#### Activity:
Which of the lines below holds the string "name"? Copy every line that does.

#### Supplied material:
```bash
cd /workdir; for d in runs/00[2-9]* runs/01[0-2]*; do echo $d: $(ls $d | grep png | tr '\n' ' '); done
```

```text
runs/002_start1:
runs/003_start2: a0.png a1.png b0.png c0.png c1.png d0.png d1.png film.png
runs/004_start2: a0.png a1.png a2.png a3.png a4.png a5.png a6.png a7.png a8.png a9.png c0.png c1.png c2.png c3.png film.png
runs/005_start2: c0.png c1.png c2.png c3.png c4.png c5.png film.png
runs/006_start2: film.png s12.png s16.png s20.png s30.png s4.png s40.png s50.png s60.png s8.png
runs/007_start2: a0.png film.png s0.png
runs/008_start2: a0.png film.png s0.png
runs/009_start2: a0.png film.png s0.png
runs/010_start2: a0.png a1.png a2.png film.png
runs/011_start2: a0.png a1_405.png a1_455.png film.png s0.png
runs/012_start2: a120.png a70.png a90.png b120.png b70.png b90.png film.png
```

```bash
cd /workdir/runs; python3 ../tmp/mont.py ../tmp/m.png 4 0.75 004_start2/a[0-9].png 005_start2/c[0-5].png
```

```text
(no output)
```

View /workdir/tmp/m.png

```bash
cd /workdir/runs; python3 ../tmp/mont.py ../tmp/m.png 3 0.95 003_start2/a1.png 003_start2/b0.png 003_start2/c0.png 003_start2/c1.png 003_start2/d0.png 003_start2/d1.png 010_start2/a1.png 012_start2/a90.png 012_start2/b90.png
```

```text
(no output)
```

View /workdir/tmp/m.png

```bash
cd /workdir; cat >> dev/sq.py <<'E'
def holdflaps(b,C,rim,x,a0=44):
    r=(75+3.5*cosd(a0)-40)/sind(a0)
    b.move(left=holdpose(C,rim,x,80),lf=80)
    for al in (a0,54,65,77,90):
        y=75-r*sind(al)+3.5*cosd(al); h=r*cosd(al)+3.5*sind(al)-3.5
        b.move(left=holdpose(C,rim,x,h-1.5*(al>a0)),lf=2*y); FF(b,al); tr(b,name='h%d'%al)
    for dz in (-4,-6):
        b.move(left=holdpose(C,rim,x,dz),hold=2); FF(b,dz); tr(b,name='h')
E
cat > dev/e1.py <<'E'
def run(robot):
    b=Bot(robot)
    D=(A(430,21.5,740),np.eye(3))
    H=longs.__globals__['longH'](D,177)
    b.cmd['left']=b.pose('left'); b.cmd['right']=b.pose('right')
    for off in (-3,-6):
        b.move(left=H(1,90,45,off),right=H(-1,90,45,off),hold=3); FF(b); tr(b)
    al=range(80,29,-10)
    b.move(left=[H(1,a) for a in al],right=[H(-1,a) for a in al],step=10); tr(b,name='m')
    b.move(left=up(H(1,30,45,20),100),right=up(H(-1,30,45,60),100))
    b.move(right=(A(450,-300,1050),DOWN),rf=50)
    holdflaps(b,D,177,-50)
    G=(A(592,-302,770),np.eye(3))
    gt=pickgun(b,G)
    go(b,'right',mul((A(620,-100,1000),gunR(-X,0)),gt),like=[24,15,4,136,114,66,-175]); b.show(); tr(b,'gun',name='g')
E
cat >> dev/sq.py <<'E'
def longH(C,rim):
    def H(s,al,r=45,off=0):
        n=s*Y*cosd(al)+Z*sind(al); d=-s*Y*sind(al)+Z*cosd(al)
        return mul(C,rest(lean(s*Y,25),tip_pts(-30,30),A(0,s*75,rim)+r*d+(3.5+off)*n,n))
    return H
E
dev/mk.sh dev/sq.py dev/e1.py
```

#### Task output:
        b.move(left=holdpose(C,rim,x,h-1.5*(al>a0)),lf=2*y); FF(b,al); tr(b,name='h%d'%al)
        b.move(left=holdpose(C,rim,x,dz),hold=2); FF(b,dz); tr(b,name='h')
    b.move(left=[H(1,a) for a in al],right=[H(-1,a) for a in al],step=10); tr(b,name='m')
    go(b,'right',mul((A(620,-100,1000),gunR(-X,0)),gt),like=[24,15,4,136,114,66,-175]); b.show(); tr(b,'gun',name='g')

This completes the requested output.